Родители молчали. На Мими навалился груз усталости и грусти. Возможно, дело в возрасте. Может быть, с годами теряют
— Где твоя подруга? — спросила мать.
— Еще спит. Она очень слаба. Не думаю, что в ближайшие две недели она оправится.
— Так сколько она у нас пробудет?
— Мы уедем, когда она наберется сил.
— Если Эрик в плену, он, вероятно, скоро вернется домой — и ты должна встретить его дома.
Мими устало покачала головой.
— В Бреслау? И куда, по-твоему, я вернусь, мама?
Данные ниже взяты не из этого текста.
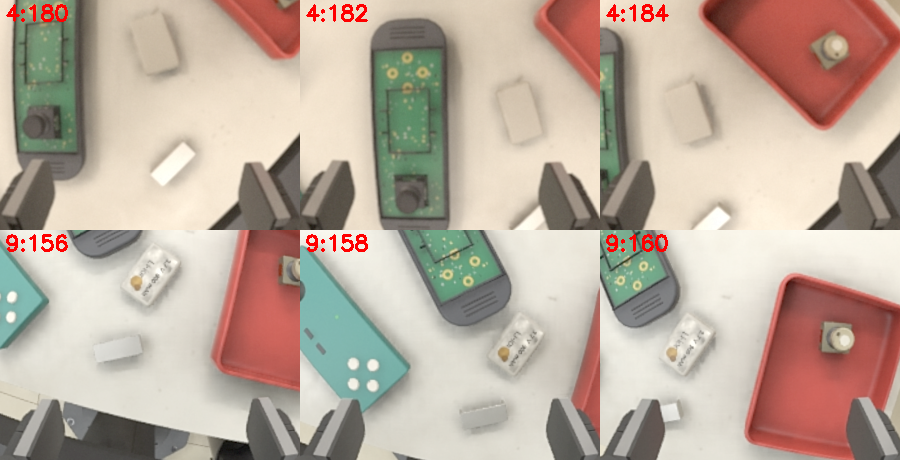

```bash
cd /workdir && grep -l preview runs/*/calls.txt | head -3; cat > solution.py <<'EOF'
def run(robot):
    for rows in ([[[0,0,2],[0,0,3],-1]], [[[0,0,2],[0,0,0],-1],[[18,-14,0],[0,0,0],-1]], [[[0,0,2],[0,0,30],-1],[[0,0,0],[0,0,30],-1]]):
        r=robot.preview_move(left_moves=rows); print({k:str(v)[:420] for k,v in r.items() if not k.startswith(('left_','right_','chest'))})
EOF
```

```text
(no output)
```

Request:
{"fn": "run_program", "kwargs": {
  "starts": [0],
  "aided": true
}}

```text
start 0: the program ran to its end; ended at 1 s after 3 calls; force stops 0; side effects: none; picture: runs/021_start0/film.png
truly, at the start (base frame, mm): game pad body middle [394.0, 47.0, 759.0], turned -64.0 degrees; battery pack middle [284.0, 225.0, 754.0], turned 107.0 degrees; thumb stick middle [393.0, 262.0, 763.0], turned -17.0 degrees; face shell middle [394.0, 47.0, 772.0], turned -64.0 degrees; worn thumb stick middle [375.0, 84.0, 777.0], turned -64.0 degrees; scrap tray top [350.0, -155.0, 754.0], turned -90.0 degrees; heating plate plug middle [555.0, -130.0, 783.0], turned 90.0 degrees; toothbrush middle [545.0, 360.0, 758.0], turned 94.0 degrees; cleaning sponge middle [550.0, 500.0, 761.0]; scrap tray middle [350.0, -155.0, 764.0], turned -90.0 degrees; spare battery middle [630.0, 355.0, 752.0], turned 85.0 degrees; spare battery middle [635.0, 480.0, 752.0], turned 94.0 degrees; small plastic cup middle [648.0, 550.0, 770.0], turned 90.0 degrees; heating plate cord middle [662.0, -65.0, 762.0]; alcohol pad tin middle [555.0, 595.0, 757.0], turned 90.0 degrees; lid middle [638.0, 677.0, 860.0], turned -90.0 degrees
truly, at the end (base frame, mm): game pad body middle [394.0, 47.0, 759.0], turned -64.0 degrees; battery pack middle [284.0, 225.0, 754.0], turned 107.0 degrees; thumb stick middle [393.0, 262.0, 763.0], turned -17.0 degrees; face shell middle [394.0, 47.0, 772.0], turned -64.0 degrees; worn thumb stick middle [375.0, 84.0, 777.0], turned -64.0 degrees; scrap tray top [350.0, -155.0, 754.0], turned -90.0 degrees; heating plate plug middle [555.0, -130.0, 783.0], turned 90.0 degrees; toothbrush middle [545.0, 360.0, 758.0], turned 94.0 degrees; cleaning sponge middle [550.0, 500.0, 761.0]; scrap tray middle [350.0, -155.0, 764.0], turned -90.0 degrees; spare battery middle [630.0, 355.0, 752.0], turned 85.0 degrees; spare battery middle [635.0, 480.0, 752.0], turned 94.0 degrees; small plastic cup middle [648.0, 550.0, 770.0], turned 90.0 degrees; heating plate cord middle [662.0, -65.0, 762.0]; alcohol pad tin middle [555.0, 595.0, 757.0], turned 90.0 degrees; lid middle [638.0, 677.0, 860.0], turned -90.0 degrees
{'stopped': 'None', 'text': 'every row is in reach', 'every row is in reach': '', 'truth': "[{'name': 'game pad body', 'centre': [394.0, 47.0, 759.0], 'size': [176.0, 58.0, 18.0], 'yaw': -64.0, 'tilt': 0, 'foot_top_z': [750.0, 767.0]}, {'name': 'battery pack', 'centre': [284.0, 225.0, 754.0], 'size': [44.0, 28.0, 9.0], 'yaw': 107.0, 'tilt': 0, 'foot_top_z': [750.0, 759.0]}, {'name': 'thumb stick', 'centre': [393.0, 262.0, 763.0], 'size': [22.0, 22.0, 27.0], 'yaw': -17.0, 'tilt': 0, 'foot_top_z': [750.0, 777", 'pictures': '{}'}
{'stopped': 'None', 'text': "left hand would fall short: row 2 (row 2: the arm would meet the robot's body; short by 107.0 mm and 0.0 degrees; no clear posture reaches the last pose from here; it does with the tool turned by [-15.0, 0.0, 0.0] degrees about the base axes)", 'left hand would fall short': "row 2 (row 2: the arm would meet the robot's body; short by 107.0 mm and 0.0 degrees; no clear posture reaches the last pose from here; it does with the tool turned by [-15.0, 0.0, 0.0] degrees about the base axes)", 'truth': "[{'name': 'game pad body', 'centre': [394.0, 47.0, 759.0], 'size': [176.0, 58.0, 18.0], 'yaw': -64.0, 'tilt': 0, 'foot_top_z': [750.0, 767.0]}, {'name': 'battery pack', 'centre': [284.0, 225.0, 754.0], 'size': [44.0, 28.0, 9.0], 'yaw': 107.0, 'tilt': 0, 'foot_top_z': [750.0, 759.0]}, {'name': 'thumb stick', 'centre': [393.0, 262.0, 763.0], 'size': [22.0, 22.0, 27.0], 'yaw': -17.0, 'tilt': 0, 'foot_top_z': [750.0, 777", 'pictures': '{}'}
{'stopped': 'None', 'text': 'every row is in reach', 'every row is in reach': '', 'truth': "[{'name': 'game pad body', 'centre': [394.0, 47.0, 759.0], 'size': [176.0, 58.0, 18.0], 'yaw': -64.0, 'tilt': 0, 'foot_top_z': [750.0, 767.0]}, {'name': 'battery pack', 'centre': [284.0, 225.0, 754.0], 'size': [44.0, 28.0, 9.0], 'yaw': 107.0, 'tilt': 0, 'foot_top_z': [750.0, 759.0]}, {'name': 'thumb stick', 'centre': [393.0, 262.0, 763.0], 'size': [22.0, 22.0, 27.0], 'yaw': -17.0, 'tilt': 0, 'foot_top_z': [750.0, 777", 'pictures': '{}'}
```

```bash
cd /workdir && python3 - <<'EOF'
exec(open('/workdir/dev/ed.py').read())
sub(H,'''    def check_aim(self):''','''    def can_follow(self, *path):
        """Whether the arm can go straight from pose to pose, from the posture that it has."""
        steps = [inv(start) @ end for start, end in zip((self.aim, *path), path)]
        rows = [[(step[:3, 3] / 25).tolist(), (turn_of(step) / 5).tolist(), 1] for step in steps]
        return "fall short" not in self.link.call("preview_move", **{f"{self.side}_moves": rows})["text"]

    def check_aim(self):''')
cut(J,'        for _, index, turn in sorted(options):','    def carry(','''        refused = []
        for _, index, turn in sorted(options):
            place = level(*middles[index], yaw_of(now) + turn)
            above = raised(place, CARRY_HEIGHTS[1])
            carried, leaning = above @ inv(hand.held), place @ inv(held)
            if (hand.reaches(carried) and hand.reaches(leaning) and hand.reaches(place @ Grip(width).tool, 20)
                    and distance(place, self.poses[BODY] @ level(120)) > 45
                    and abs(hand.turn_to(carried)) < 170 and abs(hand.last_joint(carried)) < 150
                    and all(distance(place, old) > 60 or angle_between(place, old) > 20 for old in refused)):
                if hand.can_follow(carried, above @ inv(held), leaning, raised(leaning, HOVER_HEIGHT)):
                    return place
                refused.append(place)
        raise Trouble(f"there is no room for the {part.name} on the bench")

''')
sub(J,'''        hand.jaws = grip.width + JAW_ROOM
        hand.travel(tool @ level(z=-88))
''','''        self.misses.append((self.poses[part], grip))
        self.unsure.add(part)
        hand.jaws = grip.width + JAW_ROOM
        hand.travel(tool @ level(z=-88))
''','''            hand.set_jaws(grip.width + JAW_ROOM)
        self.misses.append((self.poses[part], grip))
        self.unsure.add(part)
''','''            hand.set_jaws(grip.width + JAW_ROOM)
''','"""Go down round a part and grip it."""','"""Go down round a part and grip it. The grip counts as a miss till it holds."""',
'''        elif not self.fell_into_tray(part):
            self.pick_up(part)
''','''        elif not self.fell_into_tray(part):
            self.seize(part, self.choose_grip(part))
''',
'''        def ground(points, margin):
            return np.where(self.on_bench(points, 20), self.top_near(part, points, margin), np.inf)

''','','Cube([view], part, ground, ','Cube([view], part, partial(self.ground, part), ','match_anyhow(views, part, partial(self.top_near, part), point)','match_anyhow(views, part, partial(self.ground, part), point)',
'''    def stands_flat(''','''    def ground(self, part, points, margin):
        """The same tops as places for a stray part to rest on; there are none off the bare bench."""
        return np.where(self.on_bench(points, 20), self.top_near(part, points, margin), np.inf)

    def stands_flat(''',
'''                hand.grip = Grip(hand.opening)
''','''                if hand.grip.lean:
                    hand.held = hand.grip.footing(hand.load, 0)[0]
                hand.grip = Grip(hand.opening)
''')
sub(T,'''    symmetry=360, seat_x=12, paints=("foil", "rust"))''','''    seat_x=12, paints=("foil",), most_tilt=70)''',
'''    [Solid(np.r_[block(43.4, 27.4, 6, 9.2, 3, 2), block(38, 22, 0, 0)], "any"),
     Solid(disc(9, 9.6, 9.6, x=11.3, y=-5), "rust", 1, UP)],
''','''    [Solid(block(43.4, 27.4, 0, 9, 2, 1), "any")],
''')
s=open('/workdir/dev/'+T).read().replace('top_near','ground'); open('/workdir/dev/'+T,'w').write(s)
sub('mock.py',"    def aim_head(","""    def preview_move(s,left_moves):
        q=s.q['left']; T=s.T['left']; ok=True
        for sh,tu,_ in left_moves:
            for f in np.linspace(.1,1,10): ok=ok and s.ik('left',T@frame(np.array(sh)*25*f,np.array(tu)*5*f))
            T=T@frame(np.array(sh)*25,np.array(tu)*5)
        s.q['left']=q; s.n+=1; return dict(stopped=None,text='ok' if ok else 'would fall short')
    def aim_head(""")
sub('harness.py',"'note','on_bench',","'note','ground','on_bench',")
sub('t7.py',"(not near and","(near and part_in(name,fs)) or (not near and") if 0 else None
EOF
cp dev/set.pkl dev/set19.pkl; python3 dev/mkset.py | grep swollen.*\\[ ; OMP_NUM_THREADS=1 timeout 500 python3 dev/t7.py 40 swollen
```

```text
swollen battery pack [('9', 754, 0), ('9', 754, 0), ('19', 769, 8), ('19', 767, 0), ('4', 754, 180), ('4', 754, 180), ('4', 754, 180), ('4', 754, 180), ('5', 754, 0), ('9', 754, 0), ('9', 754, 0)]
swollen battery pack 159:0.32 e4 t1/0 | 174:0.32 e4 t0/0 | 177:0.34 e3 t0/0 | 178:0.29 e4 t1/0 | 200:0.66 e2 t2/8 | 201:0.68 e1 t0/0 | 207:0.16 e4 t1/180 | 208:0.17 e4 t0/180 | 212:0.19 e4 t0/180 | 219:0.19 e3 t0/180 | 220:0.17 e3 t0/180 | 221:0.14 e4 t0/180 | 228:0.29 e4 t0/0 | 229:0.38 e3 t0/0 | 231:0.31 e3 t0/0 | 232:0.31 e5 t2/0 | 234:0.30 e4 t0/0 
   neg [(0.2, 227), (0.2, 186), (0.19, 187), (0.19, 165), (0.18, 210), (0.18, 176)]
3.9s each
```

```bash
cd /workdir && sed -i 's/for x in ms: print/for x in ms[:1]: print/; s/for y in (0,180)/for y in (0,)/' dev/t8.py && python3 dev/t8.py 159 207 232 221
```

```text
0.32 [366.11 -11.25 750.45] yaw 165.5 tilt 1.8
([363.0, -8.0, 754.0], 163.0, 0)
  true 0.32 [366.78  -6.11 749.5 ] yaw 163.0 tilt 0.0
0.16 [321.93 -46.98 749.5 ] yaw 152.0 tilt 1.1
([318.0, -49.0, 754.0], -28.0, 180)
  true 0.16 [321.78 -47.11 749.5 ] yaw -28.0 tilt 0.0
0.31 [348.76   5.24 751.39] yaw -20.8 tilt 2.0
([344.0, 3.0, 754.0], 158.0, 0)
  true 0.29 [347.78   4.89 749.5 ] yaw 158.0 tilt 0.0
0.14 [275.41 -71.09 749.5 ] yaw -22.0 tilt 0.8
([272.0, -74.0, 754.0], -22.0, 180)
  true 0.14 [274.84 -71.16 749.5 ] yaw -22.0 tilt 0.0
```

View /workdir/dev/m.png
Теперь в Силезии почти не осталось немцев. Если Эрик жив, он, скорее всего, в каком-нибудь лагере в Сибири. Там мне нечего делать.
— И куда же ты пойдешь?
Мими вздохнула.
— Не знаю. У меня… Нет. Мне нужно это обдумать.
— Как хочешь.
— Но чем мы будем кормить… твою подругу?
Мими почти забыла, что отец находится в комнате.
— У тебя есть еда, папа.
— Если мы будем бережливы, нам ее хватит, но…
— …нельзя, чтобы твоя дочь и подруга, которая спасла ей жизнь, съели слишком много?
Четкие линии комнаты размылись, как будто на них смотрели сквозь прозрачный пузырь. Дождь забарабанил по оконной раме. Мими повернулась к отцу. Она ожидала увидеть уязвленную гордость, прикрытую железным самоконтролем. Вместо этого мышцы его лица расслабились, и по щеке покатилась слеза.
— Прости меня. Как я мог такое сказать? Милая, прошу тебя, пожалуйста, прости.
Мими подошла к отцу. Они положили друг другу руки на плечи и оперлись друг о друга, едва касаясь головами, ухо к уху. Мими почувствовала на руке слезу. Отец никогда не обнаруживал при ней сильных эмоций. Но близость требует времени и практики: условности держали их на расстоянии.
Они неуклюже разошлись, и отец вытер глаза.
— Я настаиваю, чтобы ты и Ева жили у нас столько, сколько захотите. Продукты найдем. У меня есть сигареты — нет, милая, я не начал курить, — которые можно обменять на еду. И близится лето, а значит, созреют овощи. У нас есть дом, а многие даже этим не могут похвастать. Так-то.
Теперь уже совершенно спокойный, отец бросил взгляд на карманные часы. Мими знала этот жест. Она не сомневалась, что отец использует его со своими клиентами, давая понять, что их время истекло и ему надо переходить к другим делам. Эмоции забыты, неприятные вопросы отложены до лучших времен. Будь в доме газета, он принялся бы читать ее с увлечением и сосредоточенностью человека, который любит порядок в мыслях и не терпит, чтобы его отвлекали. Отчасти Мими завидовала этому защитному механизму, позволявшему отцу взглянуть на собственную роль во вселенском зле, а уже через десять минут закрыться от последствий мощной броней. От этого Мими еще больнее ощущала собственную незащищенность. Нога ныла. Больше некуда было идти.